秦王以爲不然,以告蒙傲曰:“今也,寡人一城圍④,食不甘味,臥不便席。今應侯亡地而言不憂,此其情⑤也?”蒙傲曰:“臣請得其情⑥。”蒙傲乃往見應侯,曰:“傲欲死。”應侯日。”何謂也?”曰:“秦王師君,天下莫不聞,而況於秦國乎?今傲勢得秦爲王將,將兵。臣以韓之細⑦也,顯逆誅,奪君地。傲尚奚生?不若死。”應侯拜蒙傲曰:“願委之卿。”蒙傲以報於昭王。自是之後,應候每言韓事者,秦王弗聽也,以其爲汝南慮⑧也。
[註釋]
①應侯:即范雎。②相室:管家。③子:平民、小民。④一城圍:一座城池被圍困。⑤情:合乎情理。⑥情:情況。⑦細:弱小。⑧慮:謀劃。
[譯文]
應侯范雎失掉了自己在韓地汝南的封地。秦昭王對應侯說:“你失掉了自己在汝南的封地後,是不是內心非常不好受呢?”范雎回答:“我並不爲此而感到不好受。”昭王問:“爲何你不難過呢?”范雎回答:“樑國有一個名叫東門吳的人,他的兒子去世了,然而他並不爲此感到憂傷,他的管家便問他:‘主人你對您的兒子是那樣的疼愛,可以說是天下少有的,現在您的兒子不幸去世了,爲何您卻不感到憂傷呢?’東門吳回答:‘我起初是沒有兒子的,沒有兒子的時候我並不感到憂傷;現在兒子去世了,就相當於是恢復到了沒兒子時的原初狀態,我爲什麼要感到憂傷呢?’我當年也僅僅是一介平民,身爲平民的時候並未感到憂傷,現在失掉了在汝南的封地,就好比是恢復了原來的平民身份,又有什麼值得我憂傷的呢?”
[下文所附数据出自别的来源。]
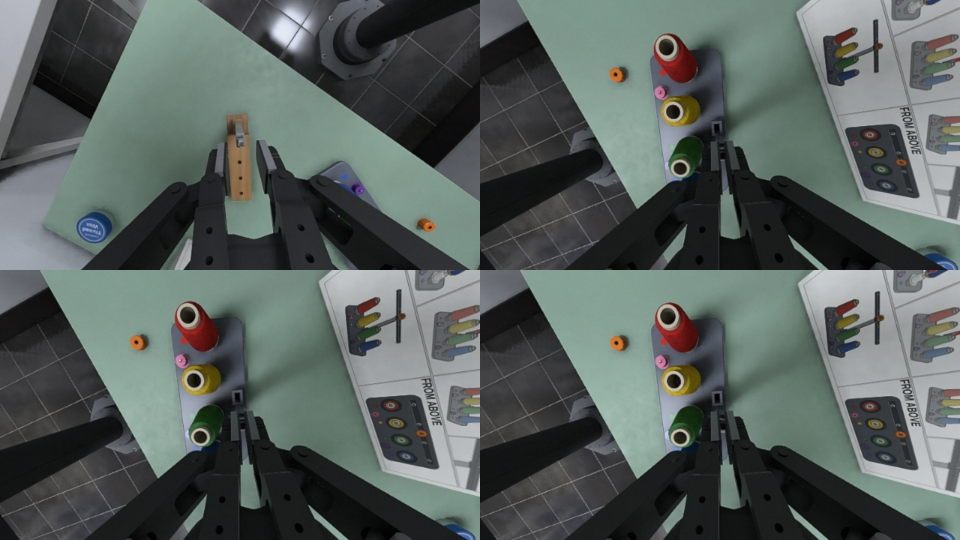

秦王認爲這不是范雎的心裡話,就把這件事告訴了蒙傲,說:“現在,假如我有一個城邑被圍困,就連吃飯我也覺得無味,就連躺着我也不能安然入睡。現在應侯失掉了自己的封地卻說自己不憂傷,這難道是不是說的違心的話嗎?”蒙傲說:“請讓我試探一下他。”蒙傲於是去見應侯說:“我不想活了。”應侯說:“這從何說起啊?”蒙傲說:“秦王一向尊您爲老師,天下沒有人不知道的,更何況秦國啦?現在我作爲秦王的將領統領秦兵,我原本以爲韓國如此小,卻沒料到它竟敢違逆秦國的意願,奪走了您的封地,我活着還有什麼臉面見你啊!不如一死百了。”應侯向蒙傲下拜:“我希望把這事拜託給您。”蒙傲回去把這件事如實回報給昭王。自此之後,應侯的談話中每涉及韓國的事情,秦王都不聽信,總認爲他是爲奪回汝南的封地而說的託辭。
秦攻邯鄲
[原文]
秦攻邯鄲,十七月不下。莊謂王稽曰:“君何不賜軍吏乎①?”王稽曰:“吾與王也②,不用人言。”莊曰:“不然。父之於子也,令有必行者,必不行者。曰‘去貴妻,賣愛妾’,此令必行者也;因曰‘毋敢思也’,此令必不行者也。守閭嫗③曰,‘其夕,某孺子④內某士。’貴妻已去,愛妾已賣,而心不有。欲教之者,人心固有。今君雖幸於王,不過父子之親;軍吏雖賤,不卑於守閭嫗。且君擅主輕下之日久矣。聞‘三人成虎,十夫揉椎。衆口所移,毋翼而飛。’故曰,不如賜軍吏而禮之。”王稽不聽。軍吏窮,果惡⑤王稽、杜摯以反。
秦王大怒,而欲兼誅范雎⑥。范雎曰:“臣,東鄙之賤人也,開罪於魏,遁逃來奔。臣無諸侯之援,親習⑦之故,王舉臣於羈旅之中,使職事⑧,天下皆聞臣之身與王之舉也。今遇惑或與罪人⑨同心,而王明誅之,是王過舉⑩顯於天下,而爲諸侯所議也。臣願請藥賜死,而恩以相葬臣,王必不失臣之罪,而無過舉之名。”王曰:“有之。”遂弗殺而善遇之。
[註釋]
①軍吏:軍中下級小官。②與:聽從,採納。③嫗(yù):老婦人。④孺子:年輕婦女的美稱。⑤惡:說壞話。⑥兼誅范雎:一起處死范雎。秦法規定,舉薦人任官不善,舉主人連罪。⑦親習:指近習故舊之人,王所親信者。⑧職事:猶言主持國事。職,猶主。⑨罪人:此指王稽。⑩過舉:錯誤地推舉。